Single writer will outperform MVCC as long as you do dynamic batching (doesn't prevent logical transactions) and all you have to do is manage that writer at the application level.
Concurrent writers just thrash your CPU cache. The difference between L1 and L3 can be 100x. So your single writer on a single core can outperform 10-100s of cores. Especially when you start considering contention.
Here's sqlite doing 100k TPS and I'm not even messing with core affinity and it's going over FFi in a dynamic language.
https://andersmurphy.com/2025/12/02/100000-tps-over-a-billio...
https://github.com/Dicklesworthstone/frankensqlite#current-i...
Although I will admit that even after reading it, I'm not exactly sure what the current implementation status is.
Utterly unmaintainable by any human, likely never to be completed or used, but now deposited into the atmosphere for future trained AI models and humans alike to stumble across and ingest, degrading the environment for everyone around it.
But nobody shows off static HTML sites on HN.
RS over GF256 is more than adequate.

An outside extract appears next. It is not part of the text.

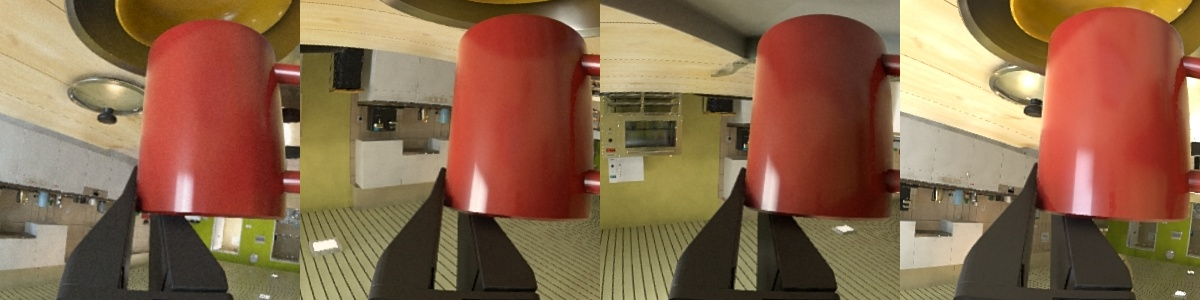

Or just plain LDPC.
[1] <https://www.jeffreyemanuel.com/writing/raptorq>
MIT plus a condition that designates OpenAI and Anthropic as restricted parties that are not permitted to use or else?
Also it's pretty hilarious to vibe-code a library that clones another library that someone has spent decades of work on, and then try to prohibit people from using that LLM output as training data for an LLM.
Are there any other FrankenProjects out there that have had any success?
Were we so impressed by the concept of the original Frankenstein?
Is this a Freudian slip, that we are expecting these AI projects to turn on their creators?
Impressive piece of work from the AIs here.
A better question is if the implementation was touched by anything other than generative AI.